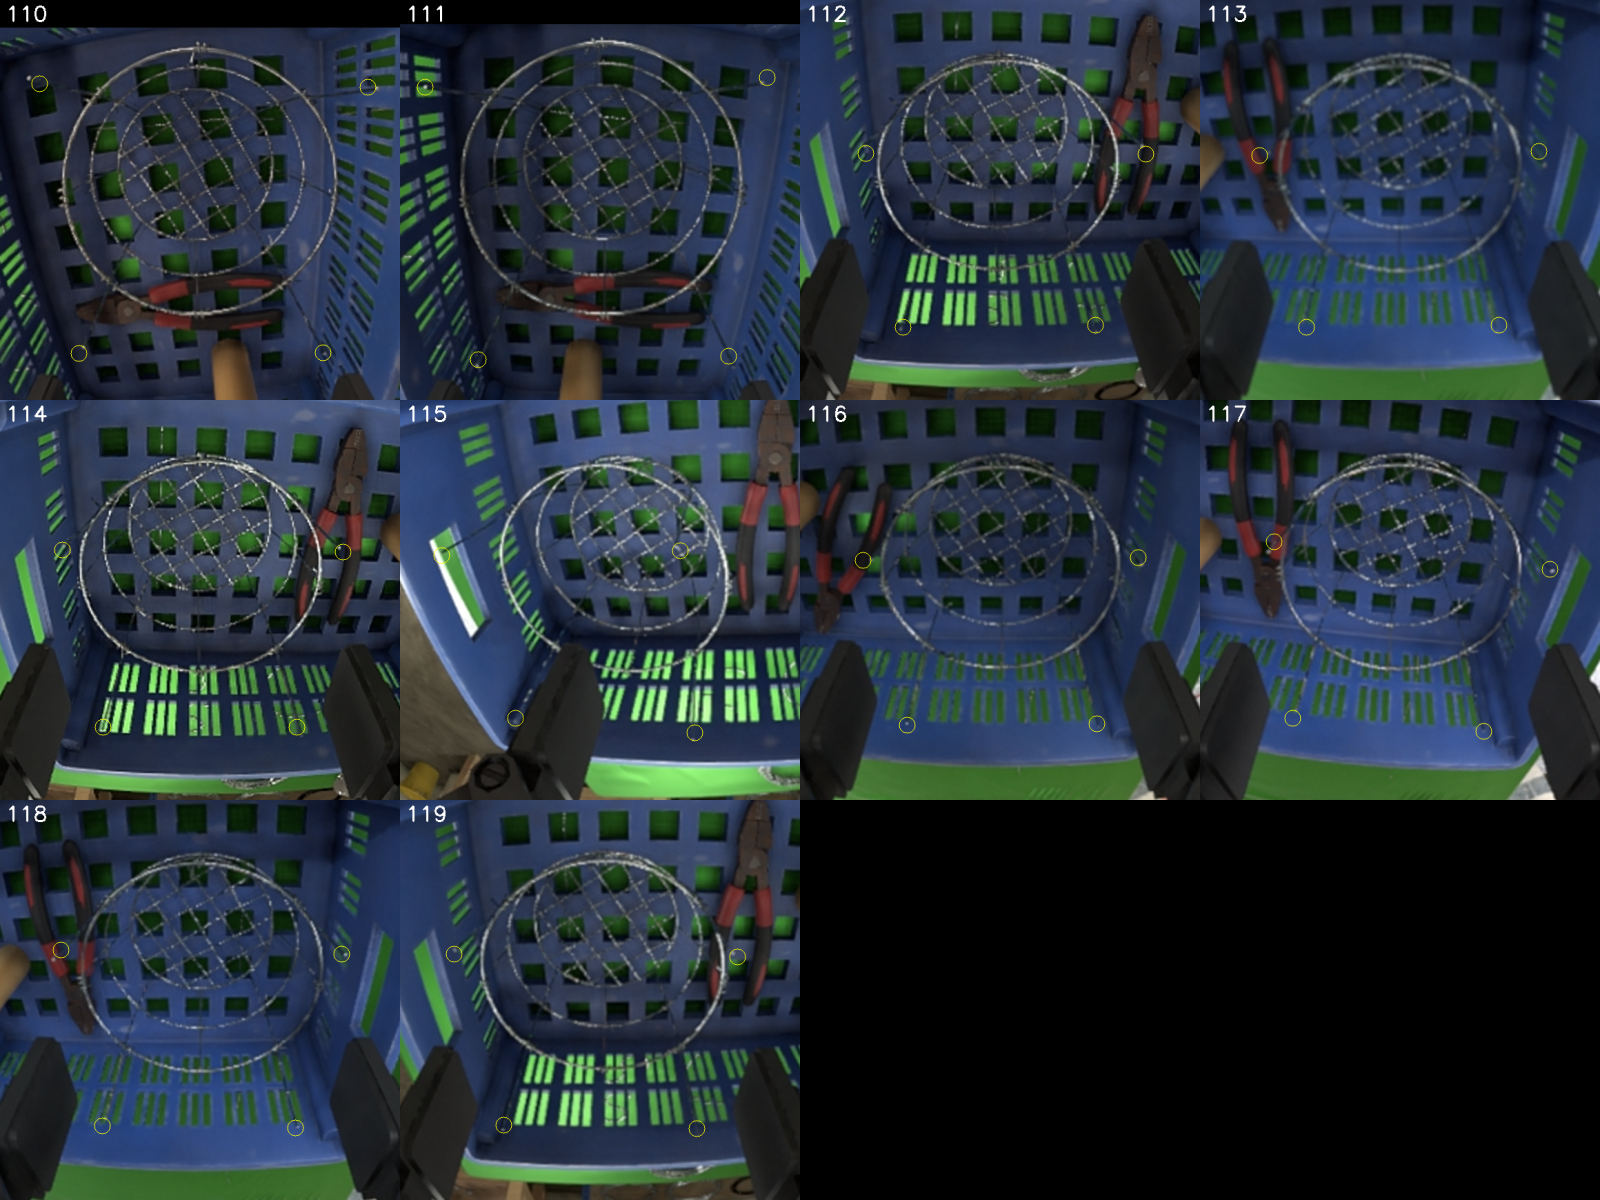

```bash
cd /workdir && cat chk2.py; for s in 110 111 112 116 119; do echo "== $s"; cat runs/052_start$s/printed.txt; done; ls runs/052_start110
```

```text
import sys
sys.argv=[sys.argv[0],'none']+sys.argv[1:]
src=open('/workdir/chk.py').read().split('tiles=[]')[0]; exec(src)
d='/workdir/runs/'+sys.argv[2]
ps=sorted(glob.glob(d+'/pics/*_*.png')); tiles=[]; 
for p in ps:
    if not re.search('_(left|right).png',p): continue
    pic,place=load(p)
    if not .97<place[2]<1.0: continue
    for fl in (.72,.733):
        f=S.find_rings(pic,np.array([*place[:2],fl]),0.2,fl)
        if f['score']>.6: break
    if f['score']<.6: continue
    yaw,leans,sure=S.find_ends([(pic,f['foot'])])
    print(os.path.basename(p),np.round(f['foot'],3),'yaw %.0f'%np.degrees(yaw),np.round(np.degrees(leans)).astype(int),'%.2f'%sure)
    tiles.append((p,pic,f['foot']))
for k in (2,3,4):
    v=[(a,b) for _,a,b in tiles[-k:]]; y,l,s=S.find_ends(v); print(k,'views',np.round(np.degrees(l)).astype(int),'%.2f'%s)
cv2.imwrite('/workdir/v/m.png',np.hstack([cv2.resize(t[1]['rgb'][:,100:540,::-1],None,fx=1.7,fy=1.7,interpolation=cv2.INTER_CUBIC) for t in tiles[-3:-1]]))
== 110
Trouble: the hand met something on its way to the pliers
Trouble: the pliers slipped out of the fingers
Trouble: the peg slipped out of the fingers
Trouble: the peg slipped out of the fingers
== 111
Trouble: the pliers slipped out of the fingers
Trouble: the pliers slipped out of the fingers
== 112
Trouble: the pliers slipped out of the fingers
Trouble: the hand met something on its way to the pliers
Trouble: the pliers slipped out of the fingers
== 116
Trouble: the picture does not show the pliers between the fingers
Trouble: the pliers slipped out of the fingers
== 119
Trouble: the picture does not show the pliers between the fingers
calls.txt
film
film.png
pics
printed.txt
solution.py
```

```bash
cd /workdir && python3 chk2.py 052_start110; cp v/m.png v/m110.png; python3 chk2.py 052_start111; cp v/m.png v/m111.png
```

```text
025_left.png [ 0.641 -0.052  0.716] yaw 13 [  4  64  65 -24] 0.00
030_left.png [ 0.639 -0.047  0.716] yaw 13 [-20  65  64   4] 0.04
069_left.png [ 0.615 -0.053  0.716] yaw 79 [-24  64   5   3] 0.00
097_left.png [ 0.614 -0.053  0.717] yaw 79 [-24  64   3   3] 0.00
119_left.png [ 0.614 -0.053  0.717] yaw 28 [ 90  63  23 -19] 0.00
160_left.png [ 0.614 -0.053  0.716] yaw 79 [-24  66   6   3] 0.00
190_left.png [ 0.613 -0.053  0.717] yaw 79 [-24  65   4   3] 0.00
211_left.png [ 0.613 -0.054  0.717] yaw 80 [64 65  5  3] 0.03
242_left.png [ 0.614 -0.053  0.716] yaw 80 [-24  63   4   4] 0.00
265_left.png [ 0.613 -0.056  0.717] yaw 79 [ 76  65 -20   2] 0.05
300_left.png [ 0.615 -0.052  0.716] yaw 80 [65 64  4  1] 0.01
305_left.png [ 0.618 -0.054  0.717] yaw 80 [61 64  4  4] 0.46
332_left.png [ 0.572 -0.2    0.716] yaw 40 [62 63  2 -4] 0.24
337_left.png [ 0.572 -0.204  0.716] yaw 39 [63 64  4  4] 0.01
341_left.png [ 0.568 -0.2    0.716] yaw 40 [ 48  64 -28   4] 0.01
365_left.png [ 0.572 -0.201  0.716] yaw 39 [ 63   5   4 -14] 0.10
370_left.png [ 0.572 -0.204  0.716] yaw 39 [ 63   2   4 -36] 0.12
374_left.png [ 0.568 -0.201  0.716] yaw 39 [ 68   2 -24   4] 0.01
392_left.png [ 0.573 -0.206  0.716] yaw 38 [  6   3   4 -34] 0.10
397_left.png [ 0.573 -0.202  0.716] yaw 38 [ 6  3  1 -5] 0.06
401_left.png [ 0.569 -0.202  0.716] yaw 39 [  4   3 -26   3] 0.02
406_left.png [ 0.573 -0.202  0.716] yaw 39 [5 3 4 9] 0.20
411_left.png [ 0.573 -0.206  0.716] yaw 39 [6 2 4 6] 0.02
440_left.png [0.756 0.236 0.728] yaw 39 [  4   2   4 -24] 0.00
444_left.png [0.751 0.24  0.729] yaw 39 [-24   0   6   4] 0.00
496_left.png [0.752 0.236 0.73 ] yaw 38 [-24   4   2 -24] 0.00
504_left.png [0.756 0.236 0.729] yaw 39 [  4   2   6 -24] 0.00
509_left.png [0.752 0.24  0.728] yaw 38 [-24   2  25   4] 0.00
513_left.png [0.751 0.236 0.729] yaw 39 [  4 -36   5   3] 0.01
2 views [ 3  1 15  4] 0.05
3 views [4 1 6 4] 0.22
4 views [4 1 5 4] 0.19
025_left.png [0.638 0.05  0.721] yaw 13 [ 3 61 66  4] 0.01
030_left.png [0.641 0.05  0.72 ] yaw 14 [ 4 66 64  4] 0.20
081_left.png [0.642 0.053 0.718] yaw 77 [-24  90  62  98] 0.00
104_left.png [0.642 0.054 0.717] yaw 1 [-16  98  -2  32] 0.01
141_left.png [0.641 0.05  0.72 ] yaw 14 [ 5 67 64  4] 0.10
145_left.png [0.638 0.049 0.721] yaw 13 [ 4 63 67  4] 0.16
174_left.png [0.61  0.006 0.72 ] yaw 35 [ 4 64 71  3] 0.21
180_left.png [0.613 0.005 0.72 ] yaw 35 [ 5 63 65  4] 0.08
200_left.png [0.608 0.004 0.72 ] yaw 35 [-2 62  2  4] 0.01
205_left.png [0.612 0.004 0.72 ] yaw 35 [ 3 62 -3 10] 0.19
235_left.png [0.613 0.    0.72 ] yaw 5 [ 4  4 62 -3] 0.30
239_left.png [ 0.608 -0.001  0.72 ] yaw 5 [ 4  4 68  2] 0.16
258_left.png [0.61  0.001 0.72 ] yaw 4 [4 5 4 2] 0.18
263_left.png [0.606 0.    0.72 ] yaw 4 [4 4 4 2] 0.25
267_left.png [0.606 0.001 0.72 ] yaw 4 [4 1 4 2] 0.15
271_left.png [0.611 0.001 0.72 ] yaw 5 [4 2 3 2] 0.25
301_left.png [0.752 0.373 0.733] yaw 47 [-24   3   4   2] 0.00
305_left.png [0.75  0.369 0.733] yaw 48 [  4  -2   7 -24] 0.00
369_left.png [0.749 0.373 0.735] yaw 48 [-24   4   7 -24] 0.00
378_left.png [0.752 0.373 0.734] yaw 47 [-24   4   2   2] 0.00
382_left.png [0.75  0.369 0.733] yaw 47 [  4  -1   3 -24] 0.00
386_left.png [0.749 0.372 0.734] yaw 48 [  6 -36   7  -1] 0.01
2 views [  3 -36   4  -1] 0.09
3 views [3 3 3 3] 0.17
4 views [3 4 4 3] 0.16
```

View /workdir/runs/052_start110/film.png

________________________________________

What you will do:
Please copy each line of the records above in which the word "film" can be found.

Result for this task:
film
film.png
View /workdir/runs/052_start110/film.png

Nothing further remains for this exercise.